Ganze Bündel von Schnellheftern liegen in den Archiven der Staatlichen Behörde für innere Angelegenheiten verwahrt. Sie wurden Krasnojarsker Journalisten nach dem Ende der Pressekonferent demonstriert.
- Auf dem Territorium unserer Region befanden sich von 1929 bis 1958 an den Orten des Freiheitsentzugs, der Verbannungen und Sondersiedlungen etwa 545.000 Menschen mit 37 Nationalitäten, - erzählte die kommissarische Leiterin der Sonderfonds des Informationszentrums der regionalen Staatlichen Behörde für innere Angelegenheiten.
- Wer hier nicht alles in jenen Jahren war - sowohl die sogenannten Kulaken, als auch die Deutschen aus den ehemaligen Wolga-Republiken, Polen, Kalmücken, Griechen, Finnen und Wlassow-Anhänger.
- Leider ist es nicht gelungen, alle Archive zu erhalten, -setzte die Leiterin der Abteilung zur Beaufsichtigung der Einhaltung der Gesetze bei der Staatsanwaltschaft, Ljudmila Gurskaja, fort, - viele solcher Akten werden aus dem FSB übergeben. Zehntausende Menschen wurden rehabilitiert, so dass auf diese Weise die historische Gerechtigkeit wiederhergestellt wurde.
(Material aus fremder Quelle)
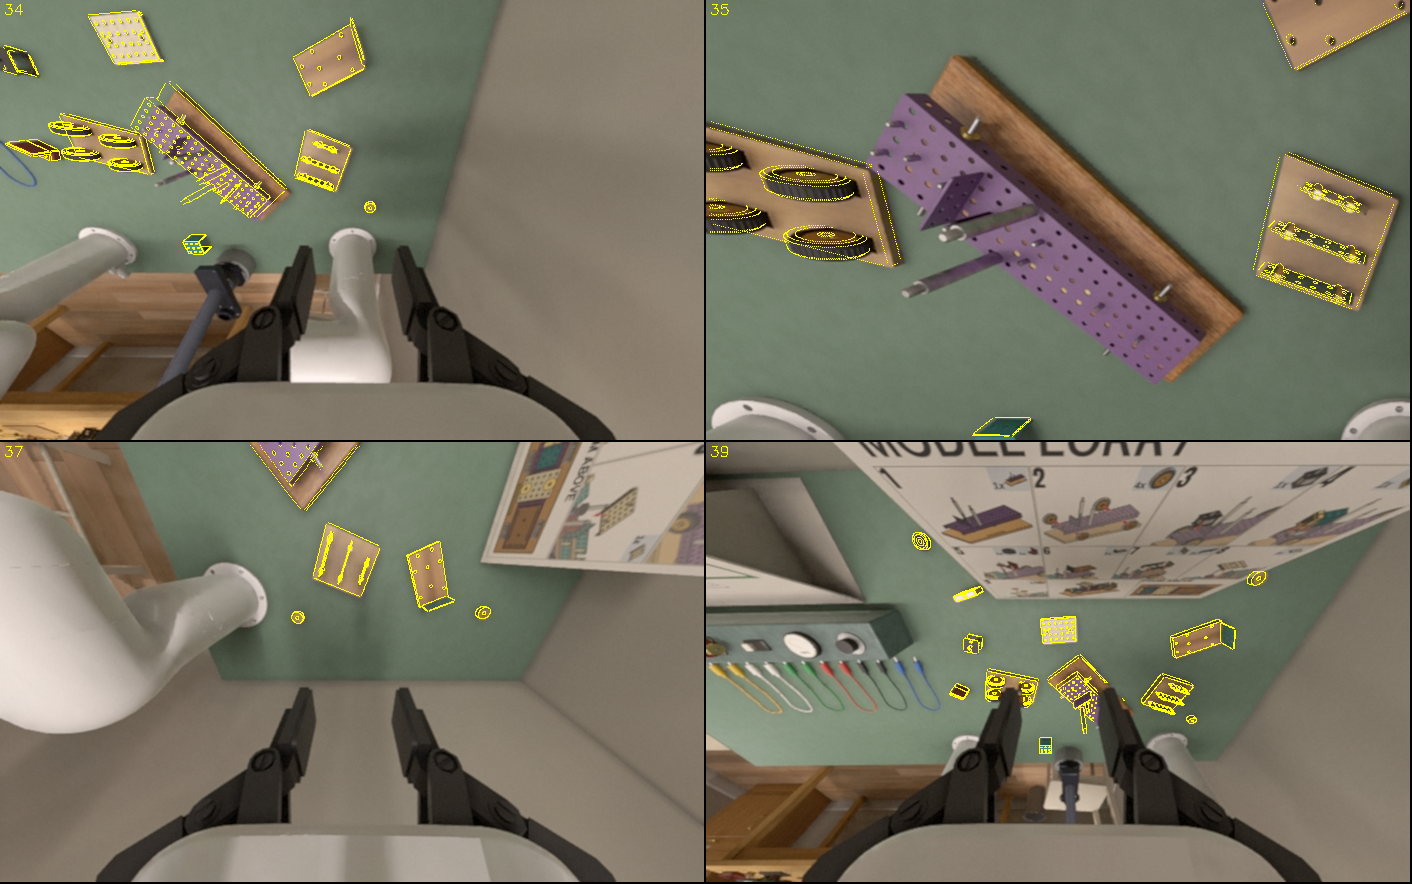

Die Menschen haben ihre Rehabilitation erhalten, aber wer ist verantwortlich für ihre ungerechtfertigte Erniedrigung, Unterdrückung, die verlorenen Jahre? Ich hörte, wie neulich jemanden zu Dreharbeiten eines Films über sein Leben in Krasnojarsk eingetroffenen Georgij Stepanowitsch Schschenow missbilligte: er hätte besser schweigen, die Vergangenheit nicht schmähen sollen; er hat alles bekommen, was nötig war. Man hätte diese Leute sehen sollen, wie sie sich aufführten, nachdem sie die Strapazen des Norillag durchgestanden hatten, wo tausende unschuldige Menschen umkamen. Heute muss man ganz Russland rehabilitieren und nicht einzelne Bürger. Säubern muss man es von der schrecklichen Vergangenheit, denn mit so einer Geschichte kann das Land sich nicht schücken.